Apple soll für das Frühjahr 2027 neue iPad-Pro-Modelle planen. Laut Bloomberg seien wieder Varianten mit 11 und 13 Zoll vorgesehen. Größere Änderungen am Design erwartet der Bericht nicht, stattdessen soll Apple vor allem die Technik im Inneren überarbeiten.
- Apple soll neue iPad-Pro-Modelle für Frühjahr 2027 planen.
- Erwartet werden erneut Varianten mit 11 und 13 Zoll.
- Größere Designänderungen nennt der Bericht nicht.
- Als Chip sollen M6 oder M7 infrage kommen.
- Eine Vapor-Chamber-Kühlung wurde offenbar getestet.
Unklar ist offenbar noch, welchen Chip Apple einsetzen wird. Dem Bericht zufolge kämen sowohl ein M6 als auch ein M7 infrage. Der M6 soll bereits vorher in einem aktualisierten 14-Zoll-MacBook-Pro erscheinen, während Apple den M7 für die erste Jahreshälfte 2027 anpeile.
M6 oder M7: Der Zeitplan entscheidet
Sollte der M7 rechtzeitig fertig werden, könnten die neuen iPad-Pro-Modelle direkt mit dem neueren Chip starten. Falls nicht, wäre laut Bericht ein M6 die wahrscheinlichere Option. Beide Chipgenerationen sollen auf Apples neuem 2-Nanometer-Prozess basieren, der M7 soll darüber hinaus zusätzliche Optimierungen für KI-Funktionen erhalten.
Damit würde Apple beim iPad Pro vor allem an Rechenleistung und Effizienz arbeiten. Für Nutzerinnen und Nutzer, die ein deutlich verändertes Gehäuse oder neue Displaygrößen erwarten, liefert der Bericht dagegen kaum Hinweise. Das aktuelle iPad-Pro-Konzept würde demnach weitgehend fortgeführt.

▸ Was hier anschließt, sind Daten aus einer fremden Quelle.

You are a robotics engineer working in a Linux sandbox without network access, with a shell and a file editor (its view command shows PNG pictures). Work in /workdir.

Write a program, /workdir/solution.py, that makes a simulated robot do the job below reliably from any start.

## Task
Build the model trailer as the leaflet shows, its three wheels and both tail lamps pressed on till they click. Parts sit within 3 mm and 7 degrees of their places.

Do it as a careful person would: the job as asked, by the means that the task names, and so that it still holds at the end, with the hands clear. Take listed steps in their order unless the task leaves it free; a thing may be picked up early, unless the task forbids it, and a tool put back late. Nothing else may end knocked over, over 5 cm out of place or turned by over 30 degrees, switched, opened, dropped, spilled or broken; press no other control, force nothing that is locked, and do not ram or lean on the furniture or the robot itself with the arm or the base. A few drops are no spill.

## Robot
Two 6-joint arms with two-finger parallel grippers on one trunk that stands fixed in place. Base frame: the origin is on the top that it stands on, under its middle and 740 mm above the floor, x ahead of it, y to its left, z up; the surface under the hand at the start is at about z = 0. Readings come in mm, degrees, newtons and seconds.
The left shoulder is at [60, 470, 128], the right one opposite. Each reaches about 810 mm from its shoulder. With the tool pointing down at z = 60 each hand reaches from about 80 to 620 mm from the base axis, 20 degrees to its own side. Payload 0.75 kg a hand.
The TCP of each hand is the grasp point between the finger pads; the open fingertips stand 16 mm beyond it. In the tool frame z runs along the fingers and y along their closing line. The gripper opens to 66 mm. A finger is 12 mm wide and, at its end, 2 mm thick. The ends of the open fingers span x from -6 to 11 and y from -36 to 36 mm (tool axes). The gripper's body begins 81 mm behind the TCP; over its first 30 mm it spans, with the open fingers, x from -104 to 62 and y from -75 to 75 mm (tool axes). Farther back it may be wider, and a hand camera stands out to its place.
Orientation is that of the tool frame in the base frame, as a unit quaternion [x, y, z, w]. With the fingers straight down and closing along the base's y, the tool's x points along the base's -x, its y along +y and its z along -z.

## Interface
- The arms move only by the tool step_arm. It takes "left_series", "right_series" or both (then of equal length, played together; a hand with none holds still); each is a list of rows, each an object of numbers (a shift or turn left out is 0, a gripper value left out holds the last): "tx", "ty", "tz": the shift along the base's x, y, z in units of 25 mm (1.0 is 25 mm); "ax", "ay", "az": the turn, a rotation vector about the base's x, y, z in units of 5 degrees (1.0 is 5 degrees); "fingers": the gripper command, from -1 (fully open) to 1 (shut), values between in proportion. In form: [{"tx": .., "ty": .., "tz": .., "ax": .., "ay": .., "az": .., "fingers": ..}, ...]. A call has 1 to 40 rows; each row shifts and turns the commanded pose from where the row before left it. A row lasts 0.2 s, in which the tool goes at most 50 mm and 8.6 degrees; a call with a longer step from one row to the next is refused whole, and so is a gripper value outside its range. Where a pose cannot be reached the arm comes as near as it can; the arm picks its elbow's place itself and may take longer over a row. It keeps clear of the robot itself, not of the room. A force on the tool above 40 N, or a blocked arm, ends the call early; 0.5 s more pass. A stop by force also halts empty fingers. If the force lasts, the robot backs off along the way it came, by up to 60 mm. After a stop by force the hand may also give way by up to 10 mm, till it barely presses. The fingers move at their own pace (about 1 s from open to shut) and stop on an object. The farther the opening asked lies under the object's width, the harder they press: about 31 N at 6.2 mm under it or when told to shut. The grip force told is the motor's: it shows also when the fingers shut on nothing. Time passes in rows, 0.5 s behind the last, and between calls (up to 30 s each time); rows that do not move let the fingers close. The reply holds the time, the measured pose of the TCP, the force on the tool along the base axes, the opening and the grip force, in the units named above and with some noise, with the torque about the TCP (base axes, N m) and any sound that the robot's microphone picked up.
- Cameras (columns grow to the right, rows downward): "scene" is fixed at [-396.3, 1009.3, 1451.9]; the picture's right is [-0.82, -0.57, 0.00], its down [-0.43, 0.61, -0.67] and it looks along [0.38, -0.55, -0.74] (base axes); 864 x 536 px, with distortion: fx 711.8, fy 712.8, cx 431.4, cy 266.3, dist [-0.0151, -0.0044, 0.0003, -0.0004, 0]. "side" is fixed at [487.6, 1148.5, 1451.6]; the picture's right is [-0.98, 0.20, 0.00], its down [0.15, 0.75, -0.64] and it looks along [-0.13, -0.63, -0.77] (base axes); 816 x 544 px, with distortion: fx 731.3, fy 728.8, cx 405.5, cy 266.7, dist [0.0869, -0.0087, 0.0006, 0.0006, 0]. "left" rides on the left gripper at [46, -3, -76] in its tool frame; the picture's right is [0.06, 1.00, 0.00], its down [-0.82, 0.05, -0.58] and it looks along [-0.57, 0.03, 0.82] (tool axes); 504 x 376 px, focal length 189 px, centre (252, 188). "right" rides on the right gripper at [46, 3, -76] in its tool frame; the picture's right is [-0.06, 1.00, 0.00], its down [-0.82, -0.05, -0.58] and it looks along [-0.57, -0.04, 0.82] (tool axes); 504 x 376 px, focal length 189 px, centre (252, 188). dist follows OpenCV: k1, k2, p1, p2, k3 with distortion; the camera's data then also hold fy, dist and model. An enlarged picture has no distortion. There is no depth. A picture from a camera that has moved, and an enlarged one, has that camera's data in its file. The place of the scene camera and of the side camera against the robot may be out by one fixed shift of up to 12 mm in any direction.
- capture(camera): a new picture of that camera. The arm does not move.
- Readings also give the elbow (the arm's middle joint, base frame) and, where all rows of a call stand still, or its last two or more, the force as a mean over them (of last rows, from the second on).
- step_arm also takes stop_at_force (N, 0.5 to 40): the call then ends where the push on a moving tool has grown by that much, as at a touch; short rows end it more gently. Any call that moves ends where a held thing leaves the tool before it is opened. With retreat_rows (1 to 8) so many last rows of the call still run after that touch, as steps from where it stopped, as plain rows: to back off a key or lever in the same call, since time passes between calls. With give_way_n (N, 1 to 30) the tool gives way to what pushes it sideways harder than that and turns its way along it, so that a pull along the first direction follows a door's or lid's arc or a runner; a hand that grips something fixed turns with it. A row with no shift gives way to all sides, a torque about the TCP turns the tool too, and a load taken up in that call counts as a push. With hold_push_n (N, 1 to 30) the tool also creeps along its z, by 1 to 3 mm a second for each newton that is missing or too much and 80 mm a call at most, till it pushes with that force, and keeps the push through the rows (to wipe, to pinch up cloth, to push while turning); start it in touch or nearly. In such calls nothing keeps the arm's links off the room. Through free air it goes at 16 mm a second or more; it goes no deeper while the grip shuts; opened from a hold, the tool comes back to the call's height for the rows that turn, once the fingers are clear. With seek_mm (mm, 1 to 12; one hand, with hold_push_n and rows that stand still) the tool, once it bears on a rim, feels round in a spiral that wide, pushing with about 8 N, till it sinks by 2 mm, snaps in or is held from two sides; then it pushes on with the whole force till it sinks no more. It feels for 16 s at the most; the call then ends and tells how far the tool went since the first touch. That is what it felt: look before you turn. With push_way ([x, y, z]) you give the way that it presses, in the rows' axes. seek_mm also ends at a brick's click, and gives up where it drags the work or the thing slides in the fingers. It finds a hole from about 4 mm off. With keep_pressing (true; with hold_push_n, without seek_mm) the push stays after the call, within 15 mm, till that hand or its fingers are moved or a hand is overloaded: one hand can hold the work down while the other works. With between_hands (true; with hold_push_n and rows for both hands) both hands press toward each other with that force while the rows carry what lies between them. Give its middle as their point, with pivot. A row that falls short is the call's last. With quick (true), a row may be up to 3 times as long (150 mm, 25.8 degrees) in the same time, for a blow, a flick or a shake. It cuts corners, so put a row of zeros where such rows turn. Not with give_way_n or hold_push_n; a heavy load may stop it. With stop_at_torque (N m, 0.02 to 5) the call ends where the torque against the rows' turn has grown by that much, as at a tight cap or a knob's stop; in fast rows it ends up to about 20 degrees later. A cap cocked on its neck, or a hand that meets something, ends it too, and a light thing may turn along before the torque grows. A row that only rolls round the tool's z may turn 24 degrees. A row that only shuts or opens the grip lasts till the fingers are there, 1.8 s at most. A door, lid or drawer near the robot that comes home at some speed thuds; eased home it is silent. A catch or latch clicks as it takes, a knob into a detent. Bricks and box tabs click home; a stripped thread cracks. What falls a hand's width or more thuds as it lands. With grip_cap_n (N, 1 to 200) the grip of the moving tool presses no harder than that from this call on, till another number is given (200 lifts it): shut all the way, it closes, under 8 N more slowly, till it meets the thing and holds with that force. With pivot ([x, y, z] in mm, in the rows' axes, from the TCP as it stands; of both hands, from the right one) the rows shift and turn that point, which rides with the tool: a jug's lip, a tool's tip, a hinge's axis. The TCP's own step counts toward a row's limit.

Apple soll auch eine Vapor-Chamber-Kühlung getestet haben. Eine solche Lösung könnte helfen, hohe Rechenleistung länger aufrechtzuerhalten, weil Wärme im Gerät besser verteilt wird. Ob sie tatsächlich in den kommenden iPad-Pro-Modellen landet, geht aus dem Bericht aber nicht eindeutig hervor.
Eine Vapor-Chamber ist eine besonders flache Kühlkammer, die Wärme über eine größere Fläche verteilt. In dünnen Geräten wie Tablets kann sie helfen, die Prozessorleistung länger stabil zu halten, ohne dass das Gehäuse deutlich dicker werden muss.
Möglicher Start zusammen mit weiteren Apple-Geräten
Ein Start im Frühjahr 2027 würde in einen Zeitraum fallen, für den Bloomberg auch andere Apple-Produkte erwartet. Genannt werden unter anderem ein iPhone 18e, ein reguläres iPhone 18 sowie ein iPhone Air 2. Eine gemeinsame Vorstellung wäre möglich, ist aber nicht bestätigt.
Für Apple wäre ein iPad-Pro-Update nach rund anderthalb Jahren plausibel, sofern der Konzern an seinem bisherigen Rhythmus festhält. Bestätigt ist davon bislang nichts: Apple kommentiert unveröffentlichte Produkte grundsätzlich nicht, und gerade bei Chip-Zeitplänen können sich Pläne bis zur Markteinführung noch ändern.